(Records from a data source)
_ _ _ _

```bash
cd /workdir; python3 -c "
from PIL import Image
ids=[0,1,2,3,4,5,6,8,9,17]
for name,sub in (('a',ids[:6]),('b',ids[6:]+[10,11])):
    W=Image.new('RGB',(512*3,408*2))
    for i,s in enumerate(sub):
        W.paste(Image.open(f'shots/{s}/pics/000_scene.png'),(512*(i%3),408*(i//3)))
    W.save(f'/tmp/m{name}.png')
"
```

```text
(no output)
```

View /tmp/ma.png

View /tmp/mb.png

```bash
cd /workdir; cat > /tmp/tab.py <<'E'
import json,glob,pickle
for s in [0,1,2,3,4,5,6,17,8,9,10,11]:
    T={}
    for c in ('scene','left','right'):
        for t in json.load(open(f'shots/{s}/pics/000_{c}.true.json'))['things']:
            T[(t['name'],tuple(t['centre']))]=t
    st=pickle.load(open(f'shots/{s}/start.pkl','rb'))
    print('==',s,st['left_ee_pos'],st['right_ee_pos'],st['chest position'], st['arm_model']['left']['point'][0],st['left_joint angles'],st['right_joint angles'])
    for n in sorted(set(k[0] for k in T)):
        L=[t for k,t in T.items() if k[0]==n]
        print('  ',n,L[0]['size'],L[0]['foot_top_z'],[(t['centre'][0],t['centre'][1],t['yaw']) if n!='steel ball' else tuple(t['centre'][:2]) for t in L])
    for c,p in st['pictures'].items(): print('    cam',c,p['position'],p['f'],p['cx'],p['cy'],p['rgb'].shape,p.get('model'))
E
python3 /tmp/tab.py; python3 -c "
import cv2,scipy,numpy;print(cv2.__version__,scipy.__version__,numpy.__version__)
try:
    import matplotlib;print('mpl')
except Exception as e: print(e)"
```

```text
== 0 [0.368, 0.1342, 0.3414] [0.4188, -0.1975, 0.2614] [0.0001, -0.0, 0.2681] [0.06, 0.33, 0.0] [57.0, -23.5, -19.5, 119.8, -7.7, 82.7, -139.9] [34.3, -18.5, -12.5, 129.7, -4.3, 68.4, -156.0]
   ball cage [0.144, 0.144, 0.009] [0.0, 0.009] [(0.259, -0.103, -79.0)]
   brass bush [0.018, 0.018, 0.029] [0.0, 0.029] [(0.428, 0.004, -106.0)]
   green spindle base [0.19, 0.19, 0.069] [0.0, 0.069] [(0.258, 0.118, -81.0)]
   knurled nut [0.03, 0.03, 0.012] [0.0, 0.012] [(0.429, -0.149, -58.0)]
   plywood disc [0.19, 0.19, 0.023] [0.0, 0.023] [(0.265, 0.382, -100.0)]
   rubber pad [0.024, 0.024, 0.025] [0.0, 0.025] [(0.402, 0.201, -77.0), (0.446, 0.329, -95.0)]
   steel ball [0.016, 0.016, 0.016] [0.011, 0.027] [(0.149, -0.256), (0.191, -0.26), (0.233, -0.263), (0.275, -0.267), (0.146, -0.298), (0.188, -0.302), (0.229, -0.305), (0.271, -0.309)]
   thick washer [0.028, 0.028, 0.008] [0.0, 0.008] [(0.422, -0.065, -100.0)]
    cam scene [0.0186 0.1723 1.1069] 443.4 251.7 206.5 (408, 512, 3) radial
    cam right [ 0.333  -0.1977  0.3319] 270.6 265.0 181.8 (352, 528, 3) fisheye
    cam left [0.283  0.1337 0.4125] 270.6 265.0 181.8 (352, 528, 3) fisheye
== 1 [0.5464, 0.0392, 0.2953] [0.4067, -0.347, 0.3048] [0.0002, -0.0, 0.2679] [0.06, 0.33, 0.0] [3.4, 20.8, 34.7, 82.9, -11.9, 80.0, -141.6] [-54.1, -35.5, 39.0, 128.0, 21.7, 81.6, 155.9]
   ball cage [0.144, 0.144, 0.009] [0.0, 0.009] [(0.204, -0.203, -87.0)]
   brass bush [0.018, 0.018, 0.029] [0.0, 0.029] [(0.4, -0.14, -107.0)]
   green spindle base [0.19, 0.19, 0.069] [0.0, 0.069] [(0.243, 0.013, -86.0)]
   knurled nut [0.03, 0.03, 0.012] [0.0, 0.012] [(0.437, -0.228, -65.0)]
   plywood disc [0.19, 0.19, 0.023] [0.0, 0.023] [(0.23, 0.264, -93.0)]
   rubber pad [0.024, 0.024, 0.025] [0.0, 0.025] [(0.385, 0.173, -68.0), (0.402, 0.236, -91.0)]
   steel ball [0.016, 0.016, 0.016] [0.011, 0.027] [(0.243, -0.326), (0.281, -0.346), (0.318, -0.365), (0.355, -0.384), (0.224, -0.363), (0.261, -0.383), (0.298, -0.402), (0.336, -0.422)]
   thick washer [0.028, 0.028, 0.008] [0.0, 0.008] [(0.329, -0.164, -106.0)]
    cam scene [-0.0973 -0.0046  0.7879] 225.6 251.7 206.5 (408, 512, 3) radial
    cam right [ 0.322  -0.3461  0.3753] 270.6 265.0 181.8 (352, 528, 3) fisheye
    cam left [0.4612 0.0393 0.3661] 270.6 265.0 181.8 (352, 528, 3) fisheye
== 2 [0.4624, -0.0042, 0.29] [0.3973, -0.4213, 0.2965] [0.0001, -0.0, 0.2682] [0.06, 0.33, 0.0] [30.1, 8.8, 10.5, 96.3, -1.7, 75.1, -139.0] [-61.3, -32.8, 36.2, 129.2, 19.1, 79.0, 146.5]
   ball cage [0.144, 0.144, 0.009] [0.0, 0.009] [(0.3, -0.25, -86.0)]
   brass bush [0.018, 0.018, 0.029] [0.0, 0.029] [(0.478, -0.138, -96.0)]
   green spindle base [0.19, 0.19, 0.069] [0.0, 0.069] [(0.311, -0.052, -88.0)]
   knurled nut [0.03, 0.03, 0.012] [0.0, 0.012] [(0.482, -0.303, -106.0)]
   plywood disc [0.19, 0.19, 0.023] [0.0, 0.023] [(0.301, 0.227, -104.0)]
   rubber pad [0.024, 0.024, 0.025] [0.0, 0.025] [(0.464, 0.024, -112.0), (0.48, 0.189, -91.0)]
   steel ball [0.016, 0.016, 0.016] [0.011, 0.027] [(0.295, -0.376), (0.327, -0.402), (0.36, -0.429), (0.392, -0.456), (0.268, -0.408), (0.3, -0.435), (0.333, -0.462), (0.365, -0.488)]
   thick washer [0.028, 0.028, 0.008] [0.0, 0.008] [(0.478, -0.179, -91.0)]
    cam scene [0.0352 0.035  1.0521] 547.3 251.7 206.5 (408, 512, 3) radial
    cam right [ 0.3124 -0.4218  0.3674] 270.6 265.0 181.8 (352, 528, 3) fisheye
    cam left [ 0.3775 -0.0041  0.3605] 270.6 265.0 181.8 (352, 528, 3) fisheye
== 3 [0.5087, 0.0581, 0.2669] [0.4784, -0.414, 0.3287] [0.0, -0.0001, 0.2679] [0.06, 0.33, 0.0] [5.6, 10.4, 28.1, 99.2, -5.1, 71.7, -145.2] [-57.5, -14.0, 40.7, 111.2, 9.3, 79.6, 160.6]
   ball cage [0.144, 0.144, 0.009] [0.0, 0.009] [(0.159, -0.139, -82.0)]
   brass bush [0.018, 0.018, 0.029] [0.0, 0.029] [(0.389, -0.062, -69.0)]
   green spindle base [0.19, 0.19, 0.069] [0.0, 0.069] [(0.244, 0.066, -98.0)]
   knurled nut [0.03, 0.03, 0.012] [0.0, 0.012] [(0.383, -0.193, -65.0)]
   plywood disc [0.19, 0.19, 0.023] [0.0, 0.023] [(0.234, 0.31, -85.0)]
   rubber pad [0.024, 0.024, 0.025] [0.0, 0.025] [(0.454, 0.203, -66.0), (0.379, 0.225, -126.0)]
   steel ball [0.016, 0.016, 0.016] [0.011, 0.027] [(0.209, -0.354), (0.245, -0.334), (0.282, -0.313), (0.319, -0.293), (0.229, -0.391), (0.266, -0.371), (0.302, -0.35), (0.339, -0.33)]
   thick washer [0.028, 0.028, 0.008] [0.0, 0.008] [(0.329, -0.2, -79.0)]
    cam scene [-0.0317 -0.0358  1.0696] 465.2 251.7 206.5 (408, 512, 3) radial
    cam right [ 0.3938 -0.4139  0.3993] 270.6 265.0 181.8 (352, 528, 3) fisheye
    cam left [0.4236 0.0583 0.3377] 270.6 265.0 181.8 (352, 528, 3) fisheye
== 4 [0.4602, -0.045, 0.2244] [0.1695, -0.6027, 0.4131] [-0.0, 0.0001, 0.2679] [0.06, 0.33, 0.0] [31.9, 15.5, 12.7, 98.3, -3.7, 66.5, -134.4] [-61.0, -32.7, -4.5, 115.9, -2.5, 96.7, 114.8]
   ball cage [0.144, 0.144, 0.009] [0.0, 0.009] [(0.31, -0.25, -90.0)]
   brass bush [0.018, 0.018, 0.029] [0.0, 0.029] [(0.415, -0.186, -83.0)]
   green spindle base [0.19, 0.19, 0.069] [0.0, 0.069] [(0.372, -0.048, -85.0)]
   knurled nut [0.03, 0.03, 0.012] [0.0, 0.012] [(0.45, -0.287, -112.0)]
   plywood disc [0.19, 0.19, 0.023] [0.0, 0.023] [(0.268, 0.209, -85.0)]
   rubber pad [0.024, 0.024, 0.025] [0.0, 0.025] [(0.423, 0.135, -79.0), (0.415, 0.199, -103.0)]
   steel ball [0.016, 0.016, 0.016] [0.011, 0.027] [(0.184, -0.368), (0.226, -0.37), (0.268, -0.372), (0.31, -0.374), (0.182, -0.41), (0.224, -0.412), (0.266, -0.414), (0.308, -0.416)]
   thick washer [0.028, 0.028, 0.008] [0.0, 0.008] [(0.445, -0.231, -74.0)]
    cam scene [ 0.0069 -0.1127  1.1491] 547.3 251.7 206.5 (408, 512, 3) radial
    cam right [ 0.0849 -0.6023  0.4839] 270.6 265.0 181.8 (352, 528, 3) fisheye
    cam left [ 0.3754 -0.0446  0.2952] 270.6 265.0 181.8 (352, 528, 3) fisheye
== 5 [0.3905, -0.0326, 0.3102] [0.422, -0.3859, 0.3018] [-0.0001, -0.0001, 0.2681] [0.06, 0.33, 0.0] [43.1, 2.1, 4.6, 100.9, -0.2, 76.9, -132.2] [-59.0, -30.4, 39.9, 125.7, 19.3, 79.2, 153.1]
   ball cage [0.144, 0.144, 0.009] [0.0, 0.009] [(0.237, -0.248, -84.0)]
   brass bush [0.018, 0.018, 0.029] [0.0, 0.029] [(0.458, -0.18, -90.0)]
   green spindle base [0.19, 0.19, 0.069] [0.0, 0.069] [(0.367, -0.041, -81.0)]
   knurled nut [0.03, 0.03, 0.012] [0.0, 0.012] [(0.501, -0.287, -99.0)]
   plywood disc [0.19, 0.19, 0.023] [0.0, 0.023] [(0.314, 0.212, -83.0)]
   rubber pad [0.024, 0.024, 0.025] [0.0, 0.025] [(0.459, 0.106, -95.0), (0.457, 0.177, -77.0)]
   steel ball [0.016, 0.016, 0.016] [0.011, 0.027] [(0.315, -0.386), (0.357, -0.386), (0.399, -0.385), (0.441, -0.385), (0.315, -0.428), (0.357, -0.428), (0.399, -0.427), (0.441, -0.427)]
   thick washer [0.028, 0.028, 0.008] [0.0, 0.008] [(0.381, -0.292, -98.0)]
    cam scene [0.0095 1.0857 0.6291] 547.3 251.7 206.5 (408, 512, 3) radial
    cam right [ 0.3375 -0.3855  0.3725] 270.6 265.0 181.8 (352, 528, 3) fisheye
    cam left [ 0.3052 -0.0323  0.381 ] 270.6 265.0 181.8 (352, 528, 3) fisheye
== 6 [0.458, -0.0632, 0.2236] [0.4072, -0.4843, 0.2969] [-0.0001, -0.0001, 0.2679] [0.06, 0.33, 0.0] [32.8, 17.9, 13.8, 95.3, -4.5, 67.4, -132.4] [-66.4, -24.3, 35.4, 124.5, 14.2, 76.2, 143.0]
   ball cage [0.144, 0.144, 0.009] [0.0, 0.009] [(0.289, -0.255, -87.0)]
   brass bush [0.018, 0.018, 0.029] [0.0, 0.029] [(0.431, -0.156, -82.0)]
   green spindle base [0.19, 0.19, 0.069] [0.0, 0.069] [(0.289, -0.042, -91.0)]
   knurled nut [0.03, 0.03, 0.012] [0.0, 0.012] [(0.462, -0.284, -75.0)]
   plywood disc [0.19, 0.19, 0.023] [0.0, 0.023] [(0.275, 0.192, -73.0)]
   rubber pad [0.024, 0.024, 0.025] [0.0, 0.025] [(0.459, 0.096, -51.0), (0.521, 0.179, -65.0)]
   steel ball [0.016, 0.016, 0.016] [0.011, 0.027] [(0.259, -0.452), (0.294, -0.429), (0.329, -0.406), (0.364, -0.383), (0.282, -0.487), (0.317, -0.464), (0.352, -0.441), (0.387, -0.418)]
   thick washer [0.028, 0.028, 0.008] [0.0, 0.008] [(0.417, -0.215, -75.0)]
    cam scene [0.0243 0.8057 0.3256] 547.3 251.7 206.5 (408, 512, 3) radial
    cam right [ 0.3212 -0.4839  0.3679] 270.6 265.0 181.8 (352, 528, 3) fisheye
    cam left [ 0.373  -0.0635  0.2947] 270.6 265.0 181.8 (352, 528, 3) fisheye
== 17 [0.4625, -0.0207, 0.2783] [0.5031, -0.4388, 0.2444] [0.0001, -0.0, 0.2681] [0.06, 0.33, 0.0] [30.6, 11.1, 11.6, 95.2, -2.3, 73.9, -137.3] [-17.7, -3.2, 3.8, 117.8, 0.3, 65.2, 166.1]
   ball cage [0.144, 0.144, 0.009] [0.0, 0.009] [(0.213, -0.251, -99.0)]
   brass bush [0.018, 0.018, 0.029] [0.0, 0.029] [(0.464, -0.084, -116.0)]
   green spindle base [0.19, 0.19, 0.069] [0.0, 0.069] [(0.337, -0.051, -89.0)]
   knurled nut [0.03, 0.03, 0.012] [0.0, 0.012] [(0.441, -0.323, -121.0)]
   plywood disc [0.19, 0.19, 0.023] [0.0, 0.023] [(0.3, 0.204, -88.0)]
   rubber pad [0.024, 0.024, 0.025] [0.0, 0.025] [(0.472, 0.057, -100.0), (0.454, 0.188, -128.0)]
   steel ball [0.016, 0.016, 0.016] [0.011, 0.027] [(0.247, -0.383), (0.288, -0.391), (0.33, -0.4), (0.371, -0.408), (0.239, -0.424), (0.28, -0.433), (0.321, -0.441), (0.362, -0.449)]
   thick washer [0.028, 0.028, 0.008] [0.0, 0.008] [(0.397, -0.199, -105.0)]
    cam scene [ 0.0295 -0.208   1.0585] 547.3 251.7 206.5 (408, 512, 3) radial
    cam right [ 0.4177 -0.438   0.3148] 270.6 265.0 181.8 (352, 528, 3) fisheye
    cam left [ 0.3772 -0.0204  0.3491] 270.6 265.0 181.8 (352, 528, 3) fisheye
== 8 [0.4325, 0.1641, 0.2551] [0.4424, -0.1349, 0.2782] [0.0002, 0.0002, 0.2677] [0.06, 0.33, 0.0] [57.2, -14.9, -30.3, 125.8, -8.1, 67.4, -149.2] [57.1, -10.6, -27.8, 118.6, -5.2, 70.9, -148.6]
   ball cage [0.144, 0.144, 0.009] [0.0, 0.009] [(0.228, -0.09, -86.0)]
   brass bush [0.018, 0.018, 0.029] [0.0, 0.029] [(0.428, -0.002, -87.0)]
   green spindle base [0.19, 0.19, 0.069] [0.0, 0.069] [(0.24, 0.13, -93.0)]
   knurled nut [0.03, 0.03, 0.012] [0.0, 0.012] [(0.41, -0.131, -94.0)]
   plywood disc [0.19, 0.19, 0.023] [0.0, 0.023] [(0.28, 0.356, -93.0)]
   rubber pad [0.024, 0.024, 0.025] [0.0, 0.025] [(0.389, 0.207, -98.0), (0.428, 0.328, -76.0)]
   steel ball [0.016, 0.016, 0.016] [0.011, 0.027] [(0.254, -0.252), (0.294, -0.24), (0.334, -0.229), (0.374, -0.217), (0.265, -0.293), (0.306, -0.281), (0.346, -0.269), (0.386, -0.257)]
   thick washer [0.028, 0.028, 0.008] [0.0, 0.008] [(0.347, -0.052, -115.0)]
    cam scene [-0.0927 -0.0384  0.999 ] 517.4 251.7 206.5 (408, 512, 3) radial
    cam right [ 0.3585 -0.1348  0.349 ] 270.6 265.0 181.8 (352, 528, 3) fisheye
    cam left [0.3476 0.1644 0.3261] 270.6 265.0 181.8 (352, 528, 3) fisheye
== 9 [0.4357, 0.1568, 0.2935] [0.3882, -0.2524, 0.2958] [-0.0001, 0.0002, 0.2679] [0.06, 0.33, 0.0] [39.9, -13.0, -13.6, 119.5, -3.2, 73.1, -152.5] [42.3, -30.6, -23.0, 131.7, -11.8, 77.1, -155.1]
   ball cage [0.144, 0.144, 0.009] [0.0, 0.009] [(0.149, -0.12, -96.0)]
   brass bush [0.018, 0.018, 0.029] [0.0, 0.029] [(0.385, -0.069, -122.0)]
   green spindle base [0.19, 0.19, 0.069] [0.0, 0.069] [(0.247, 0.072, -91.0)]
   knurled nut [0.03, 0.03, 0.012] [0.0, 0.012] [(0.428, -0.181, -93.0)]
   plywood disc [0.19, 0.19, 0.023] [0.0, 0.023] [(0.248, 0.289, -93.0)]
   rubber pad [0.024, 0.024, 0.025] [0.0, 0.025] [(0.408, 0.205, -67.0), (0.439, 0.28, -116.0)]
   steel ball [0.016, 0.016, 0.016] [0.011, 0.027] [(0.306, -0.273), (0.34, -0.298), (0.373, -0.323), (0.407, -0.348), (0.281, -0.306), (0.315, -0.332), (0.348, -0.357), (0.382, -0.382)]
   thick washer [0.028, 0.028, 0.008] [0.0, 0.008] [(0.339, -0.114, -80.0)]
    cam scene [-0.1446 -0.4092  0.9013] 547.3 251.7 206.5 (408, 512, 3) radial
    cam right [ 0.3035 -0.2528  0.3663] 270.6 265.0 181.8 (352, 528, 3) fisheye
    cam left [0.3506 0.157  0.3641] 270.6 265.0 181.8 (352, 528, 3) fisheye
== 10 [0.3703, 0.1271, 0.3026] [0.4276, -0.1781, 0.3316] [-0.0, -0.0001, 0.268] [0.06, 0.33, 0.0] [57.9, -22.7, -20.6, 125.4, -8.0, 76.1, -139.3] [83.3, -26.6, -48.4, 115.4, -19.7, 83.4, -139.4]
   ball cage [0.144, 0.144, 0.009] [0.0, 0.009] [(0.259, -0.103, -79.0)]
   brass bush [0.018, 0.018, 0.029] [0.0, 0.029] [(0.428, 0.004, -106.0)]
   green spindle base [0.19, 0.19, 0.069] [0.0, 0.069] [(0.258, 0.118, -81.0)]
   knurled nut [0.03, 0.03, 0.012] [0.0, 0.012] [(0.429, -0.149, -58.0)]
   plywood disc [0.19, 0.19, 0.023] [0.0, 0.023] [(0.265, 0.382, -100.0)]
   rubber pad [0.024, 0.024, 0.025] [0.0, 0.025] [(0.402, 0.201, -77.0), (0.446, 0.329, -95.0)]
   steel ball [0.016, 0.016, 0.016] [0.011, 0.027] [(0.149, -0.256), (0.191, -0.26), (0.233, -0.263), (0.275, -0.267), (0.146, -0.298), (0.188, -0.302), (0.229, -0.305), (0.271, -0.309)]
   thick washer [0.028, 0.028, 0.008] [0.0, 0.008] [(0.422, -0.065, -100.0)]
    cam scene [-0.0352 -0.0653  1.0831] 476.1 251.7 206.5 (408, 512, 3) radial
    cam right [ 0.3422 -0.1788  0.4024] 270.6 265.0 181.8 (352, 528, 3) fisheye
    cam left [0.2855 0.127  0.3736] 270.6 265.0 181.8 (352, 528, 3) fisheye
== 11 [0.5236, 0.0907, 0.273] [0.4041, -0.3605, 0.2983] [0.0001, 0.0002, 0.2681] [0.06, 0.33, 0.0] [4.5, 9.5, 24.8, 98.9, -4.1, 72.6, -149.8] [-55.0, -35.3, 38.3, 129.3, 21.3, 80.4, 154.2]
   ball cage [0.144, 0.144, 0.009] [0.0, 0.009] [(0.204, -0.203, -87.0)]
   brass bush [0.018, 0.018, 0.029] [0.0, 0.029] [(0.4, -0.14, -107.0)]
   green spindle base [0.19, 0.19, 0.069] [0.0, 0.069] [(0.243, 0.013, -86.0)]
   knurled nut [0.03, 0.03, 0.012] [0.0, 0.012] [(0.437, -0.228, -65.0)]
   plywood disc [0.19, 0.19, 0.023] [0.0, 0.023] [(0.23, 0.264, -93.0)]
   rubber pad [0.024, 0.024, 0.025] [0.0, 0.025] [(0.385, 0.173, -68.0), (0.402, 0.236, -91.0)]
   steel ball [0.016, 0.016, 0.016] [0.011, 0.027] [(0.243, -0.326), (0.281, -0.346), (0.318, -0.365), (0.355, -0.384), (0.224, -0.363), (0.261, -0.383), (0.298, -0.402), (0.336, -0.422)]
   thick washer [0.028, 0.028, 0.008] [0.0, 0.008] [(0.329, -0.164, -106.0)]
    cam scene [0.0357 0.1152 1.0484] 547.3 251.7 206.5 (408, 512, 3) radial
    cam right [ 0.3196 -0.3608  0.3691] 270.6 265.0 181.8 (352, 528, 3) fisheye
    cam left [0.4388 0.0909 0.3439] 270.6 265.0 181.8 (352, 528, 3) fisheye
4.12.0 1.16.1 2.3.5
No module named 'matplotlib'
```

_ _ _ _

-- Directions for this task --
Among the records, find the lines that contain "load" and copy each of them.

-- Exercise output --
        for t in json.load(open(f'shots/{s}/pics/000_{c}.true.json'))['things']:
    st=pickle.load(open(f'shots/{s}/start.pkl','rb'))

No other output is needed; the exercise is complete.